Mattie Ross (Hailee Steinfeld) embarks on her great adventure
Such a moment occurs a little under a third of the way into the Coen Brothers’ True Grit, and is, for me, the best moment—and, as it turns out, minute—I spent in a movie theatre in 2010. Actually, True Grit offers several such moments; but this one stands out for the way it strikes you with its sheer beauty and rightness, combining artistry, craftsmanship, talent, vision, and an almost other-worldly grace.
The moment I am referring to is a modest little montage of Mattie Ross preparing to join Rooster Cogburn for “a great adventure”—a journey into the uncharted Choctaw territory in a search for the coward who killed her father, and for some kind of justice. Of course, it is not a “great adventure” to Cogburn. After Mattie stands up to him, giving him a little righteous hell for having disappointed her, Cogburn relents and agrees to undertake the journey and to allow Mattie to join in. “Meet me here at seven in the morning and we will begin our coon hunt,” he says, ironically reprising Mattie’s own invocation of having gone camping with her father as evidence of her ability to handle the wilderness. Cogburn had earlier objected to the comparison: “This ain’t no coon hunt!” To which Mattie emphatically responds, “It is the same idea as a coon hunt,” and she ought to know, since it is, after all, her idea—and she turns out to be right in so many different ways.
The remarkable montage sequence that follows neither begins nor ends sharply; Carter Burwell’s music begins before the Cogburn scene ends, builds throughout the montage, and then bridges us right back to the very place we began less than a minute ago: Cogburn’s shabby apartment in the back of Lee’s store. The previous scene began and ended with Cogburn in his fruit-crate bed, and the following sequence begins with a sleeping figure in the same bed.
“This ain’t no coon hunt!”
Now a word about that music.

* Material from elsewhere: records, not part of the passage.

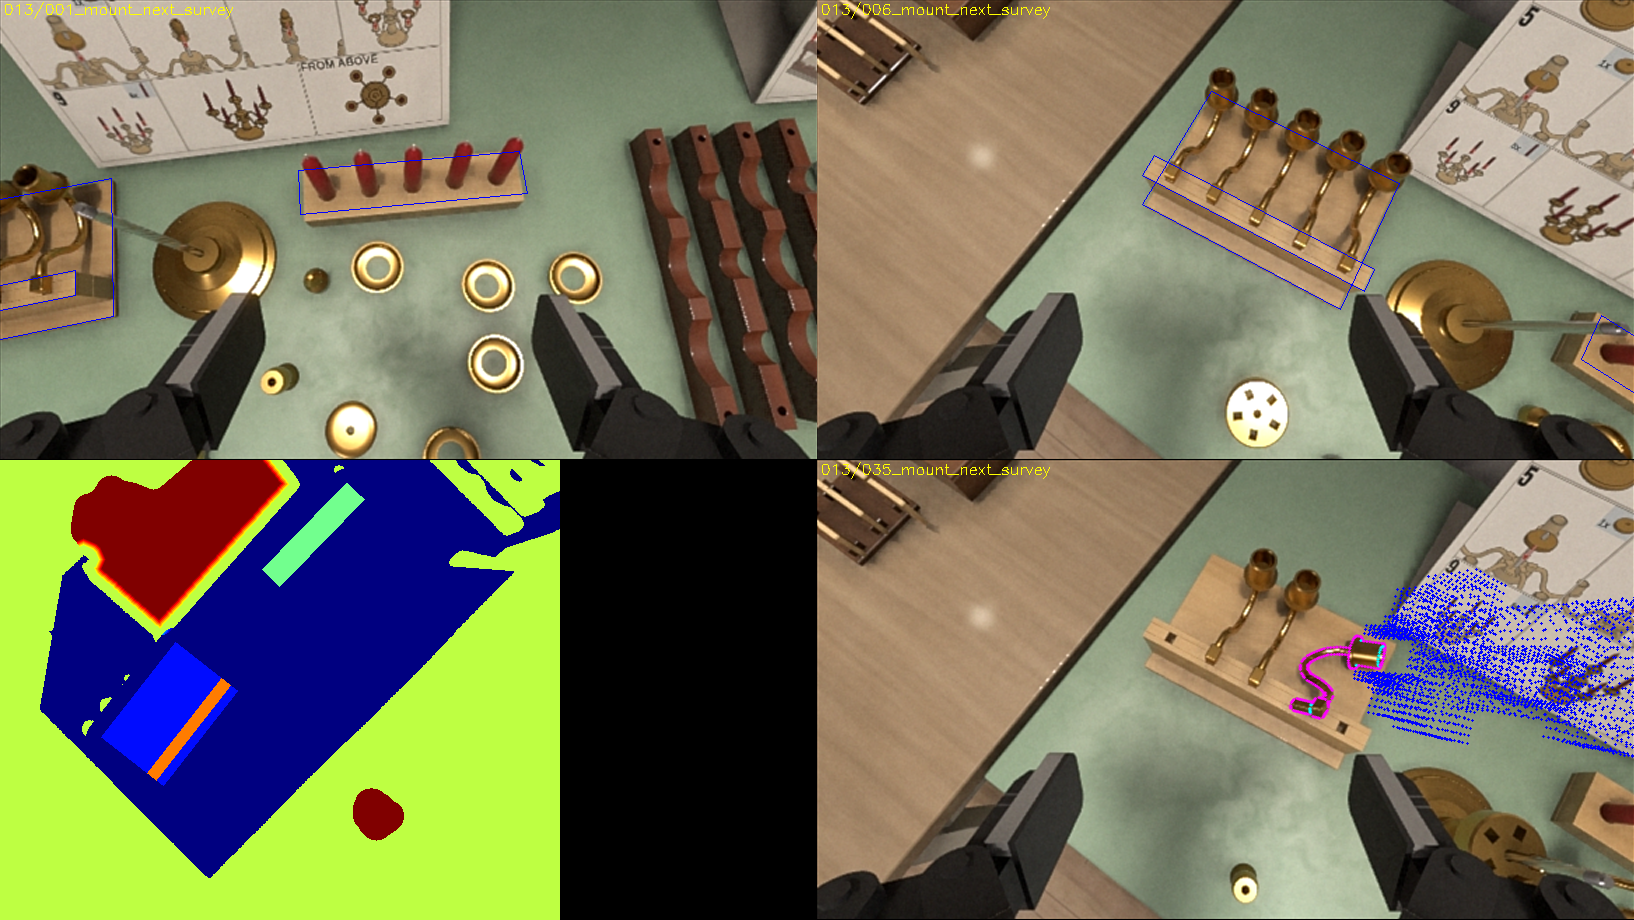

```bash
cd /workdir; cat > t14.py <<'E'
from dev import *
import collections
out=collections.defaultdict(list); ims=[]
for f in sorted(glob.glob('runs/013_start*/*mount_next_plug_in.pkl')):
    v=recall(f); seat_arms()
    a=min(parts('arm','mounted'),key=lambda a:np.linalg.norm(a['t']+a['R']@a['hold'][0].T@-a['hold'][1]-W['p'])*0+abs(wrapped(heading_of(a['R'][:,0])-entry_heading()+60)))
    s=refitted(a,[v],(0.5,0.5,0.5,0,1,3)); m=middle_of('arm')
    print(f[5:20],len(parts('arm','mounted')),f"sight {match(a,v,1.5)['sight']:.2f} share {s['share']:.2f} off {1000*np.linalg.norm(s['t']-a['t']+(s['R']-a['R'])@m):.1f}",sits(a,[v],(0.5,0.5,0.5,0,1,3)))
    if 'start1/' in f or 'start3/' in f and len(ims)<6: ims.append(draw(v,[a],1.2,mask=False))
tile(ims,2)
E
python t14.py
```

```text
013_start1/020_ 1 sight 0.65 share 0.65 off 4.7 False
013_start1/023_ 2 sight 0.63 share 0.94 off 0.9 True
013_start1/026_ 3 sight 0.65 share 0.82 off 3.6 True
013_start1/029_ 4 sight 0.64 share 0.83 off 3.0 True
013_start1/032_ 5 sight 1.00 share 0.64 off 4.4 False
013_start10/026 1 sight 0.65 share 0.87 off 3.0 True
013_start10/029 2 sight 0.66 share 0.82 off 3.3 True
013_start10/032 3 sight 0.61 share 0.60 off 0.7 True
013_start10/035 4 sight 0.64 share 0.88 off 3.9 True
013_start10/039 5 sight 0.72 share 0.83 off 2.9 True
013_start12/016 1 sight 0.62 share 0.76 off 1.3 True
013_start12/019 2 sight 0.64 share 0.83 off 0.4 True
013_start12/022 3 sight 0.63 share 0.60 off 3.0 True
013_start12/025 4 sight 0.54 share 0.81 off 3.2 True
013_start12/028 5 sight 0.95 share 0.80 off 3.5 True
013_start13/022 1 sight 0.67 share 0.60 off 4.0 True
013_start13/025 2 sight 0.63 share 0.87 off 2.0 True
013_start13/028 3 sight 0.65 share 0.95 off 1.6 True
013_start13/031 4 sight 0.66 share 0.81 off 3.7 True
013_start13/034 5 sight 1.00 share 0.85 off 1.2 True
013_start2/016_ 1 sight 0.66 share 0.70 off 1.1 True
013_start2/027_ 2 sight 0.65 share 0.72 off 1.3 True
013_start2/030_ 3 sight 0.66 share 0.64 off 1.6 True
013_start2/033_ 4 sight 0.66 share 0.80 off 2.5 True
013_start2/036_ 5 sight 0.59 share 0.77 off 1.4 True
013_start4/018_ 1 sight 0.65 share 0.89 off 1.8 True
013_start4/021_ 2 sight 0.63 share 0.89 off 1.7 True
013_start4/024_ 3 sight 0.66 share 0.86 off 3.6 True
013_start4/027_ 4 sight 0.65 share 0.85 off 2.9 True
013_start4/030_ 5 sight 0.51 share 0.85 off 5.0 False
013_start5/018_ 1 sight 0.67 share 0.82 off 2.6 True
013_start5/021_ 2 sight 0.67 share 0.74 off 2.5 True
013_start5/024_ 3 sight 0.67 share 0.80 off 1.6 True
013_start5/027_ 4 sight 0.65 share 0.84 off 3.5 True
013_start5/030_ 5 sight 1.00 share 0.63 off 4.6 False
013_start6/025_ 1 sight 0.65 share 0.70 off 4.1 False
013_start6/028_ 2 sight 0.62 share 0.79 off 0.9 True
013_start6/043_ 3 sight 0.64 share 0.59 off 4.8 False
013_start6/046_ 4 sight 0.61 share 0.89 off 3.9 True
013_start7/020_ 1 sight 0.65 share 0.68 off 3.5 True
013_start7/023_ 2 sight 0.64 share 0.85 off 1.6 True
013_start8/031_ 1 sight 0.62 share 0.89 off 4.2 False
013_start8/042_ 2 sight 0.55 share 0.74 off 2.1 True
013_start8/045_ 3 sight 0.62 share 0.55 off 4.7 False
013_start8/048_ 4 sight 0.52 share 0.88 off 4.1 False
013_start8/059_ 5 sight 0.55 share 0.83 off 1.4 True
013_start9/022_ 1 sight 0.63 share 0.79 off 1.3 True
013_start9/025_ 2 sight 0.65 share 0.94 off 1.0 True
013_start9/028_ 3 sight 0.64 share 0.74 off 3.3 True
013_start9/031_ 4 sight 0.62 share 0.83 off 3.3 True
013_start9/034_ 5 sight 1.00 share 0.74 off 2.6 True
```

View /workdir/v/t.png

What should have won the Oscar for the year’s best score was not only not even nominated but was actually disqualified from consideration. The reason had something to do with the score’s having been built on three or four traditional gospel tunes, and therefore containing too much “pre-existing material” to be considered an “original score.” As if a film score composer were nothing but a tunesmith whose job is to invent melodies. Burwell’s score is a towering achievement, building those humble down-home spirituals into such ecstasies of orchestral texture, pacing, repetition and variation, matching music to image, evoking deepest emotion and most breath-taking grandeur. That, not song-writing, is what film score composers do. And as much as any other aspect of the film—which also masterfully showcases the designers’, directors’, cinematographer’s, and editors’ art—Burwell’s magnificent score not only makes the film what it is, but lives in the mind and heart so as to make both score and film unforgettable.